1 inch of fish per gallon of water, even as a general rule, is extremely outdated and inaccurate advice with Africans of any type.

Don't do trial and error like I did. It's twice as stressful, and twice as expensive.

Amen

A lot of people, including myself, overstock their African tanks, (also don't mix Africans with South Americans, Tanganyikans, etc) overstocking helps with aggression, and can make the tank amazing, but in order to do this your system needs to be able to handle it. For clarity, Tanganyikans are Africans, they are just from a different rift lake, and you are correct that they should not be mixed with African Rift lake fish from Malawi
Just a few points of clarification (in red).

Quote:
Originally Posted by Ulrichsd View Post
Thanks everyone for the advice, I appreciate the links, and suggesions on which types to get and which types to avoid.

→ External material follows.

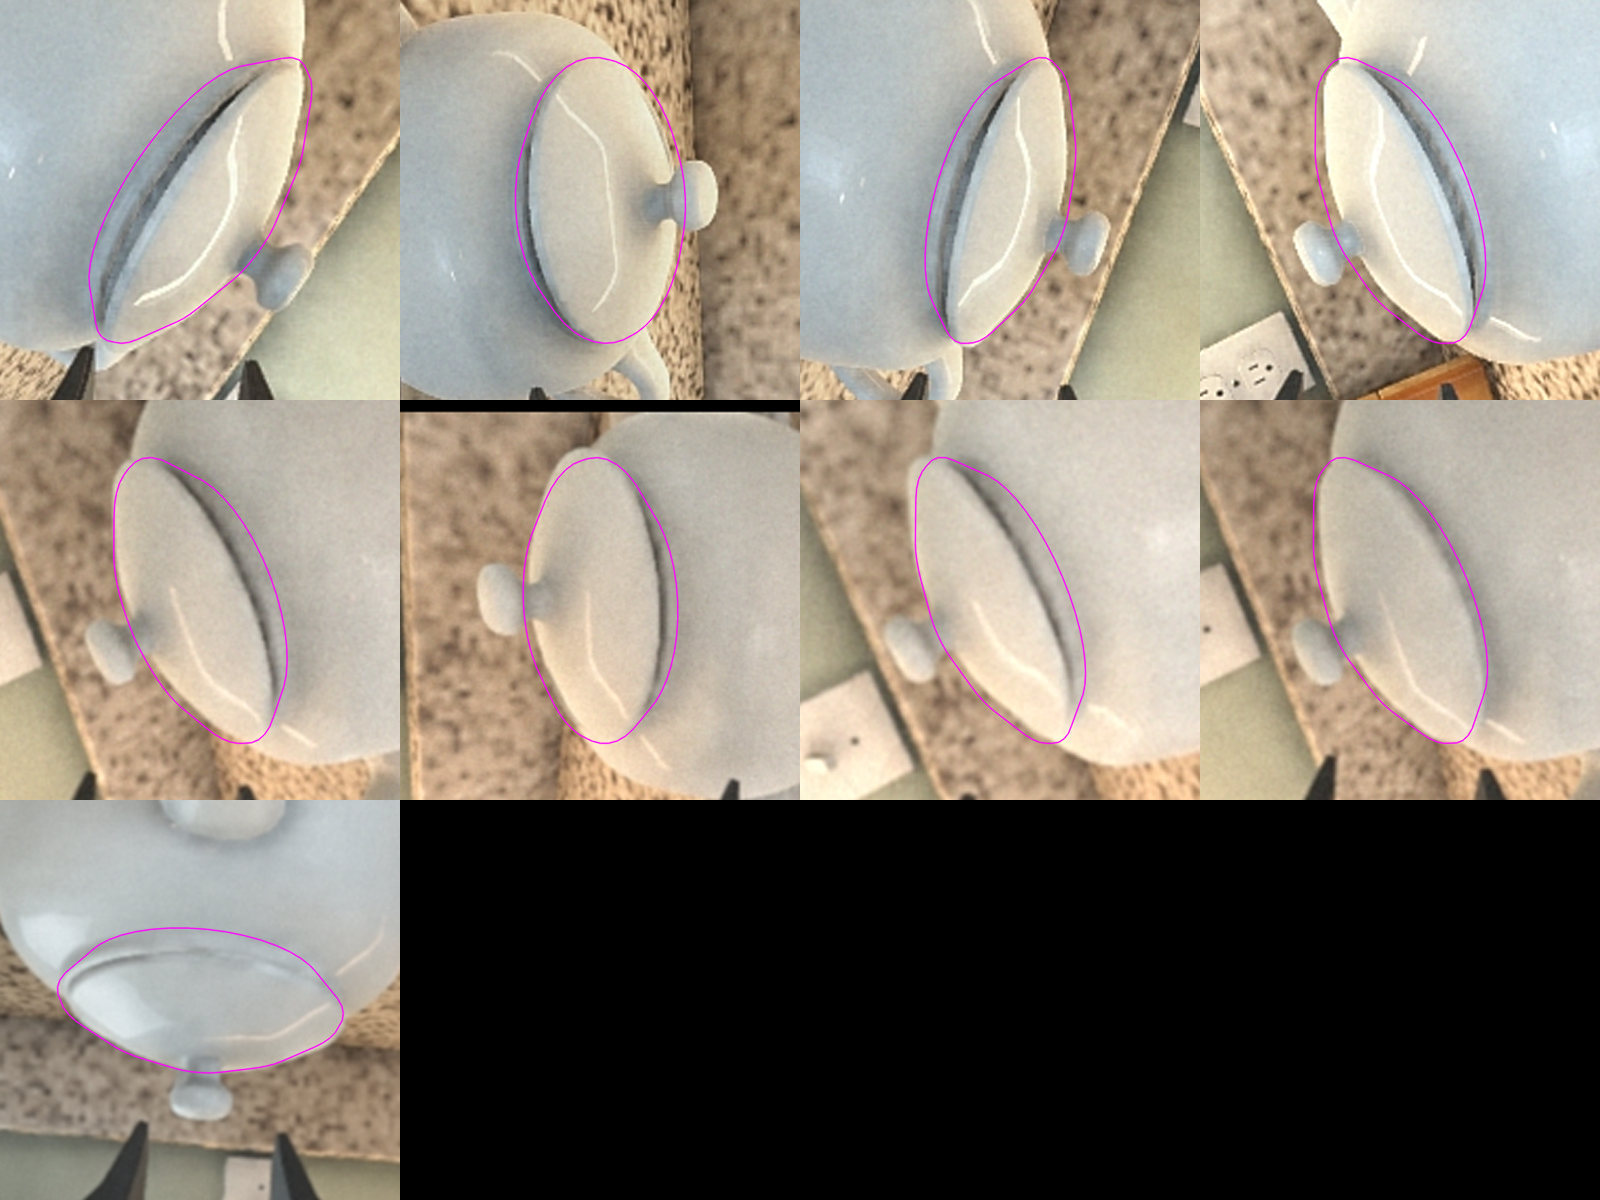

What does everyone think if I were to get say two types of Mbuna like these:
1. Electric Yellow Lab
2. Blue Acei (yellow tail)

I was thinking maybe 4 of each: 1 male to 3 female ratio - seems like the yellow and blue color contrast is popular and these are more docile mbuna and maybe can eat the same food? And just let them eat the fry. Introduce one set and then the other set later so to not overshock the tank...

Thanks again!
Scott
Sounds like you are off to a good start - you will have a bit of a full-grown adult size difference, but it shouldn't be an issue with those two species. Both will eat the same food without issue and simply leaving fry in the tank is a good starting point. Since you will be adding adult fish, remember that when you go to add the second species you will need to completely rearrange your scape so the established species has to reestablish territories. Additionally, you could probably add a third species down the road if you desired.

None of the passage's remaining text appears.